Protecting yourself from some of dating’s emotional landmines

Dating is an unavoidable journey every girl must pass through in this life—unless you’re planning on doing this life thing completely solo. If you were to ask other women their opinions on the subject,you would get all kinds of reviews—from the “loved my dating years” to the “I never want to do that again.” Dating is all about putting yourself out there, so yes, there’s a good chance you’re going to feel vulnerable—maybe even downright betrayed along the way. To completely avoid all heartache is impossible, but there are a couple things you can, and should do, to minimize the risk.

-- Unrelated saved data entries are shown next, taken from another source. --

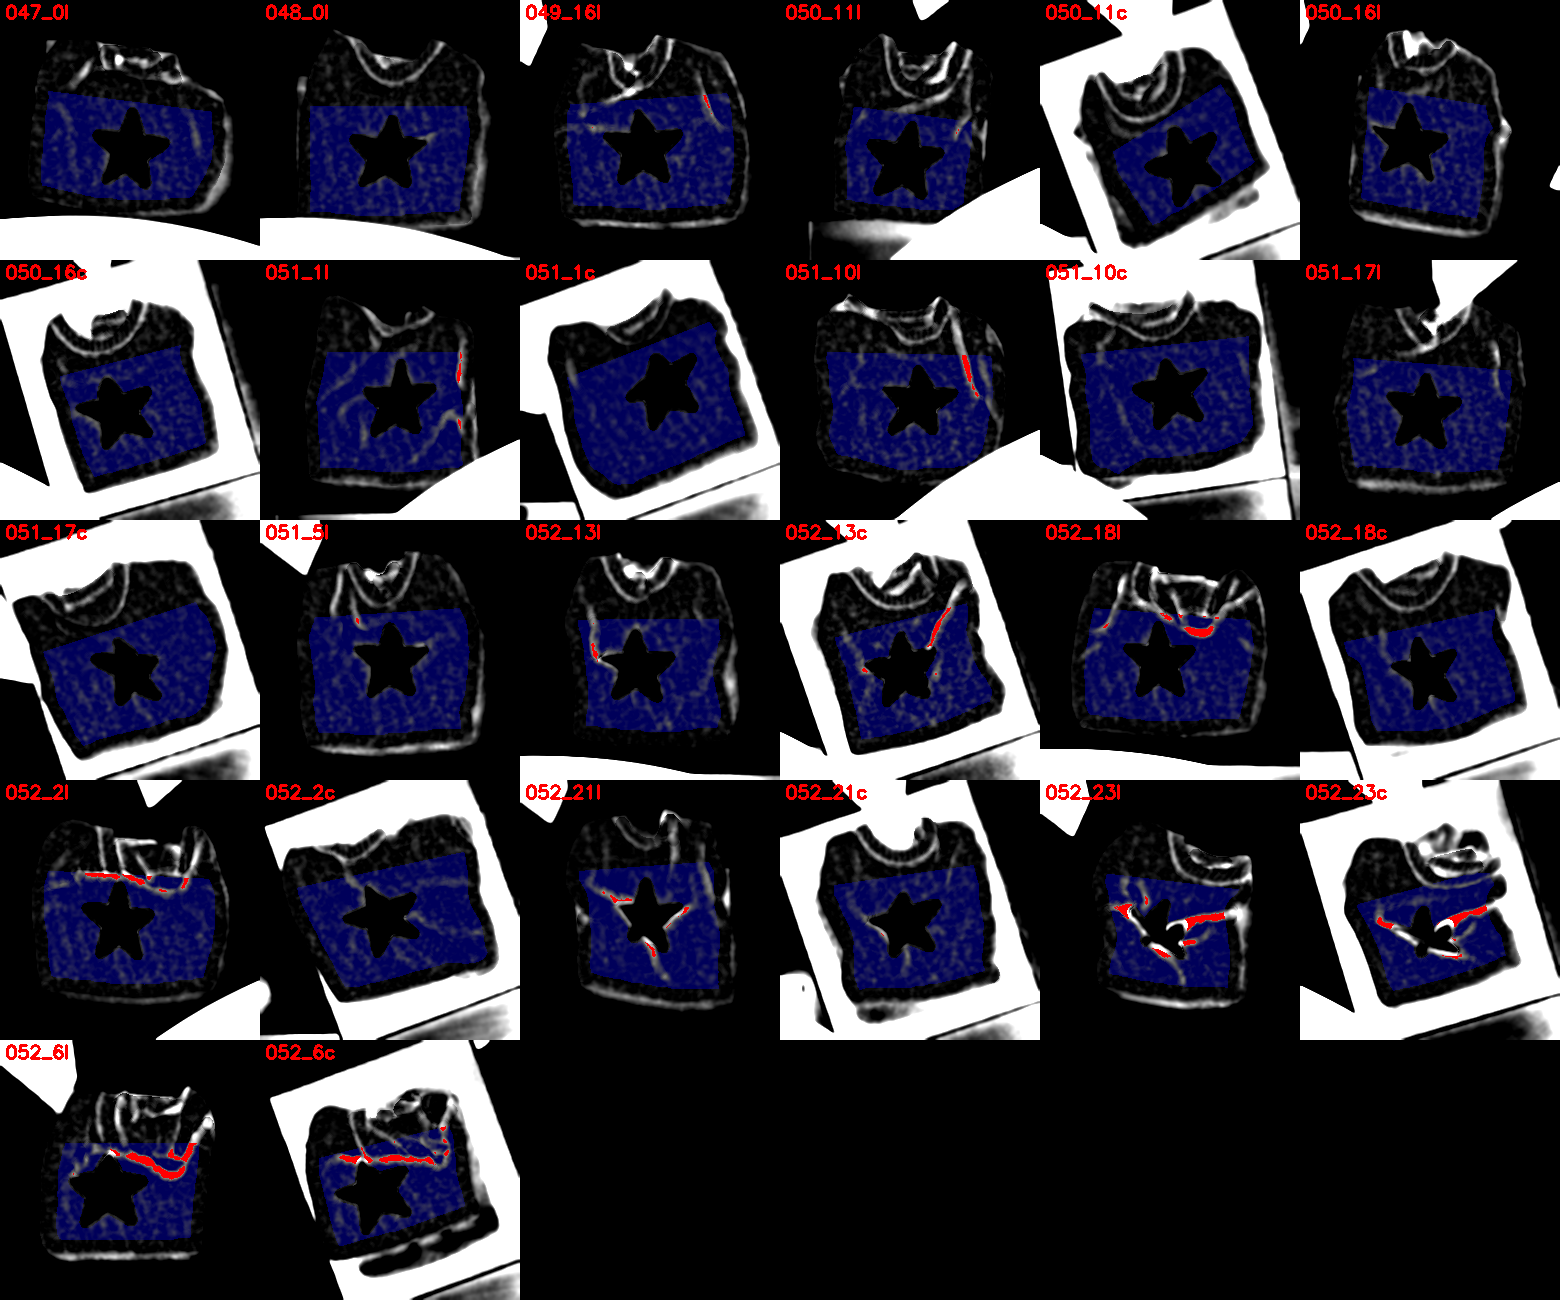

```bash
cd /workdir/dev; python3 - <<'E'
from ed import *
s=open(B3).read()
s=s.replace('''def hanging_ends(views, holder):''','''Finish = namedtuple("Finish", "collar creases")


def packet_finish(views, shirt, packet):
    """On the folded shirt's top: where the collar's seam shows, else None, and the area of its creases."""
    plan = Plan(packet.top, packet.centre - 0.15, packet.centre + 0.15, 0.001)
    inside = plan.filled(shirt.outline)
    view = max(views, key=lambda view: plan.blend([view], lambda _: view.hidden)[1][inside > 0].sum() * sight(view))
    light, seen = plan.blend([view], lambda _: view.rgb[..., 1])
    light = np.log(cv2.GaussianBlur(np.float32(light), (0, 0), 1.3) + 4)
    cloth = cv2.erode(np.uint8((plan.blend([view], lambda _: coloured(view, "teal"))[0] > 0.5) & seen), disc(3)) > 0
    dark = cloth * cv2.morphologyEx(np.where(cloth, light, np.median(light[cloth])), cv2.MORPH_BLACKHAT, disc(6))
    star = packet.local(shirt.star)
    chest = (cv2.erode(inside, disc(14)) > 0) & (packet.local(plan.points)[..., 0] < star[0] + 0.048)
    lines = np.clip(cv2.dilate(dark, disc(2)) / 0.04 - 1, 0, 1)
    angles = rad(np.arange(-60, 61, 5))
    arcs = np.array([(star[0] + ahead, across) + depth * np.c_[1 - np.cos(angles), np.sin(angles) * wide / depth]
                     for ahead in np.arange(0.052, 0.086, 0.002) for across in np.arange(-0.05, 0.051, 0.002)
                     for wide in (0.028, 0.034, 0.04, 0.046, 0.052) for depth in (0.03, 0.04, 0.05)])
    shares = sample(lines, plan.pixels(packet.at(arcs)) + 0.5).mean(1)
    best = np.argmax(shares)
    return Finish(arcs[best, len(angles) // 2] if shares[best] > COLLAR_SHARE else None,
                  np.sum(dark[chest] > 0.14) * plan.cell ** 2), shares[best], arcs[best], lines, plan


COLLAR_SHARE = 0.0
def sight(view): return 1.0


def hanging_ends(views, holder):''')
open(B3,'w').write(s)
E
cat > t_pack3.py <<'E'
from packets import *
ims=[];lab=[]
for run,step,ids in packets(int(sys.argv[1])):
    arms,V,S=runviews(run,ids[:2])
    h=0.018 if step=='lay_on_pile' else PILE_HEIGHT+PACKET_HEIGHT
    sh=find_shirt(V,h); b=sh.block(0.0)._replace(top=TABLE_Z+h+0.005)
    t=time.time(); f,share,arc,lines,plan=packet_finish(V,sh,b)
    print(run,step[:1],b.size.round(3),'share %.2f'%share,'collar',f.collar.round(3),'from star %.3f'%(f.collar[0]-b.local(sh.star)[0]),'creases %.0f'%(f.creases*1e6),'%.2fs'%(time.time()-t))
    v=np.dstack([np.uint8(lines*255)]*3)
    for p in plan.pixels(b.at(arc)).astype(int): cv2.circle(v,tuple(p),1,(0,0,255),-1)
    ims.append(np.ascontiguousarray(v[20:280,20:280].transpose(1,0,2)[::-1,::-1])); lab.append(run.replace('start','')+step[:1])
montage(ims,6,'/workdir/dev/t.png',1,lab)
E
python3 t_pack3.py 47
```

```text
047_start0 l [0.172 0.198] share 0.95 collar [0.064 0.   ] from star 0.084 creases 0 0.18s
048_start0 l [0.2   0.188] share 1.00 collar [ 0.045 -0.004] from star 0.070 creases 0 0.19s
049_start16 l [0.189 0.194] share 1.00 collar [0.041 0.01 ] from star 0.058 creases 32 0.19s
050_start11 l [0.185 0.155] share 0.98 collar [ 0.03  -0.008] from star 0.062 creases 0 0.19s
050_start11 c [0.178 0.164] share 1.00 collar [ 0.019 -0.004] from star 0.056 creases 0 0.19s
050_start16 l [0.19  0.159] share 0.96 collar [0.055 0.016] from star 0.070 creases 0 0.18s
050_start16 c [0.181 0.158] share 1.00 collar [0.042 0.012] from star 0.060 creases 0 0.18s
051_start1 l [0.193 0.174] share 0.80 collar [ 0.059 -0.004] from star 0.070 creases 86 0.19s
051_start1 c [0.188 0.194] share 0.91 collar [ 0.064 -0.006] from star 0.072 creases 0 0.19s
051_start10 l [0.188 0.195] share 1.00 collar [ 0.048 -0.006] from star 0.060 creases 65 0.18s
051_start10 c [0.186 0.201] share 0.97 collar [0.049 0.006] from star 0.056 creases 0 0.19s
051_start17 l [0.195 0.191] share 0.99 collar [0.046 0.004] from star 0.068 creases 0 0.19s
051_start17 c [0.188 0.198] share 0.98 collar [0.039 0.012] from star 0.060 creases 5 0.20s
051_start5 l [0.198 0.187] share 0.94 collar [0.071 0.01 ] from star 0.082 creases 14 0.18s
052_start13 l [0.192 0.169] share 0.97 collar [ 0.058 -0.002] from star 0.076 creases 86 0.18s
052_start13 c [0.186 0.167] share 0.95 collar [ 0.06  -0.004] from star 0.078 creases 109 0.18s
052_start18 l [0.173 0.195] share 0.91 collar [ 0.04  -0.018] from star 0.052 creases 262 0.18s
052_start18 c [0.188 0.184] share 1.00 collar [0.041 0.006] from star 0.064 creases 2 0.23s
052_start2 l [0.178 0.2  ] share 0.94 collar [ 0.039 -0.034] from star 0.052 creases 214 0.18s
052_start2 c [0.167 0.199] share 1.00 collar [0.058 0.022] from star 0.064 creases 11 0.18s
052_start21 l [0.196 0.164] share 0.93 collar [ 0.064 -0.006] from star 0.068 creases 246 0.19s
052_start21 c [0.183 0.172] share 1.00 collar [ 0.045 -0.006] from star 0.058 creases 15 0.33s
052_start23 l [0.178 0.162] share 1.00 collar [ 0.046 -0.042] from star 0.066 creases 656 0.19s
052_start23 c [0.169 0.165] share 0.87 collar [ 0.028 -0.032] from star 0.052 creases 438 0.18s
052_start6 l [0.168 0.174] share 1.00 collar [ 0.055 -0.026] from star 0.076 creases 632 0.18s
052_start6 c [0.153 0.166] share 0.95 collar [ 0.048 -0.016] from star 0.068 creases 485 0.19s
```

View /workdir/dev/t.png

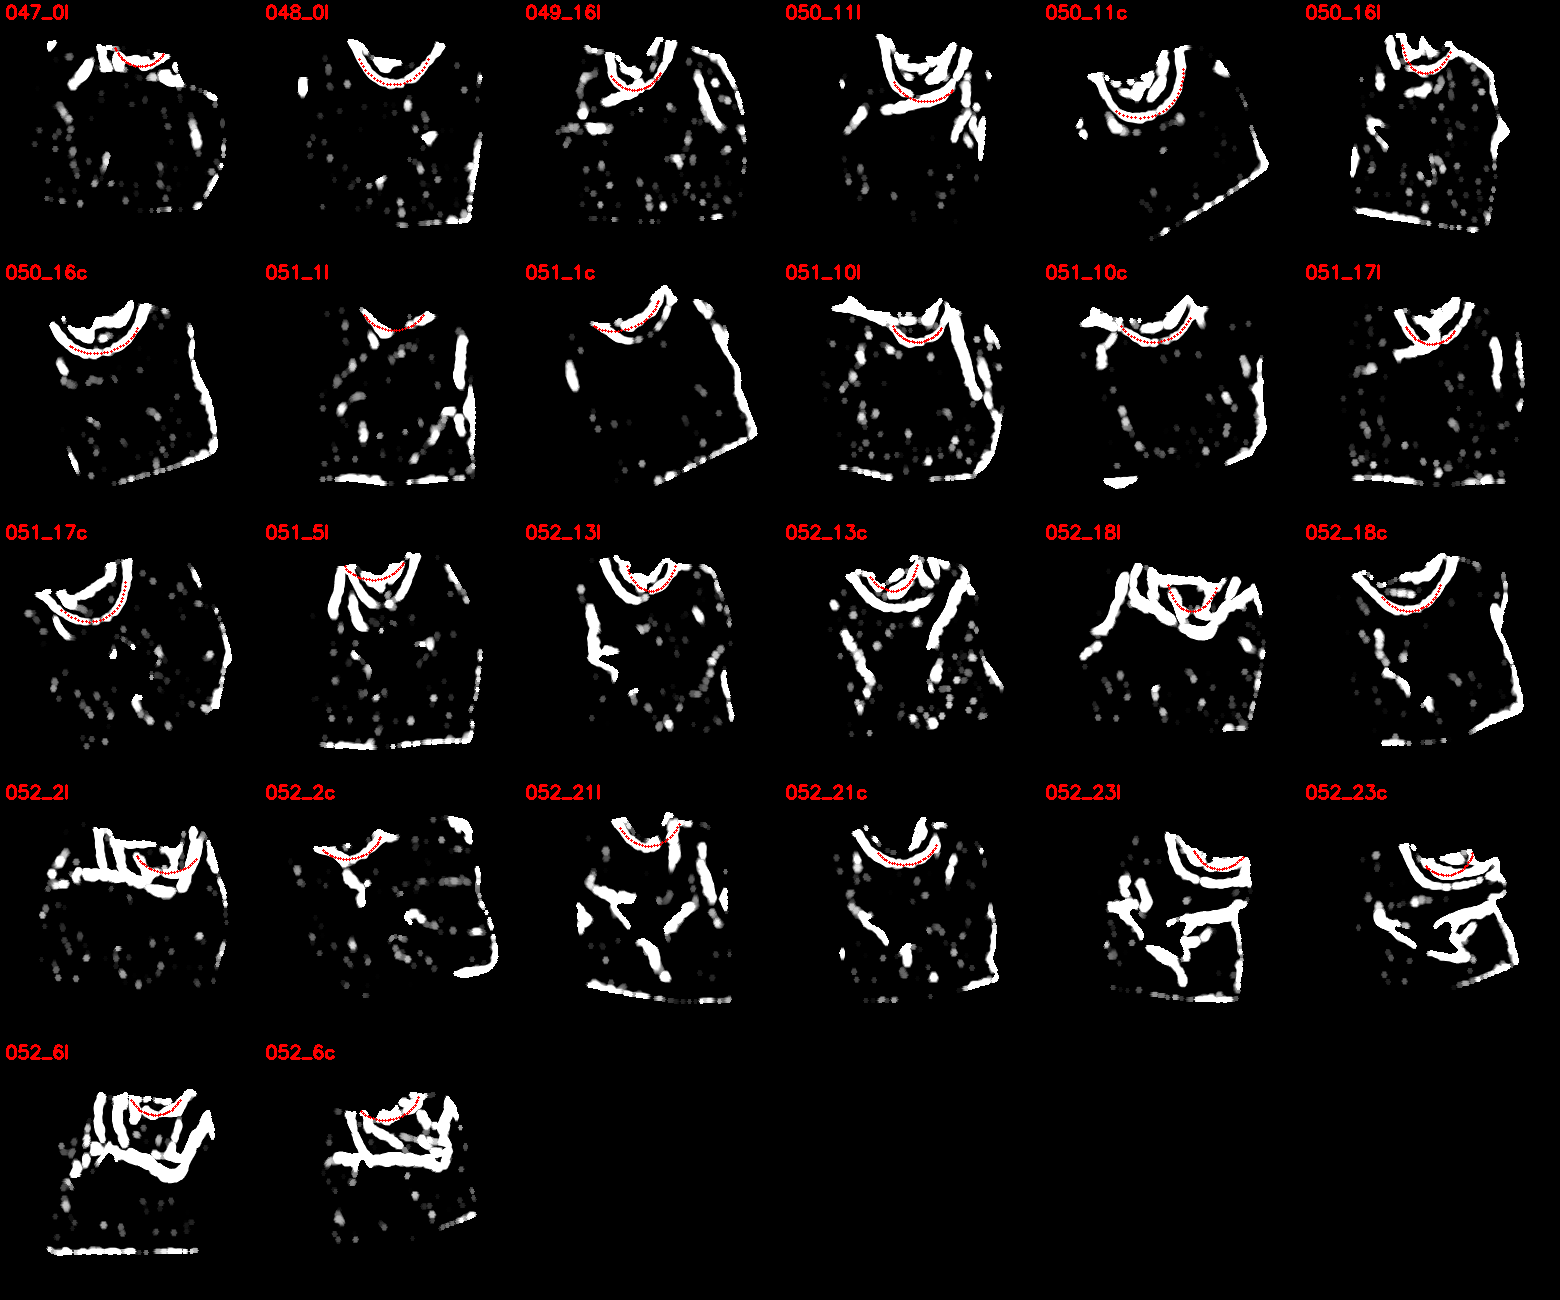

First, fixer-upper boyfriends, those with painful pasts and endless excuses for their poor behavior, aren’t worth your time. And if you’re thinking, hey it’s just dating. Remember, nothing messes with your head more than falling in love, and sadly, once we do it’s hard to break those ties—even with idiots. Do you really want to spend the rest of your life having to pull someone along? Trust me, that’ll get old—fast.

Second, honesty is always the best policy, and the easiest way to weed out non-compatibles quickly. If you’re looking for a husband and want to have six kids, say so within the first couple of dates. Even if you’re a career woman bent on climbing the corporate ladder but want companionship, share these feelings early on. And if you’re thinking those are kind of heavy topics for first dates, I say how much time do you plan to waste on someone who doesn’t share your core values? Dating is not the place to change people’s minds. I promise you will find someone compatible, so don’t fear cutting lose those that don’t feel the same way. The longer you date, the more attached you become, so it’s in your best interest anyway.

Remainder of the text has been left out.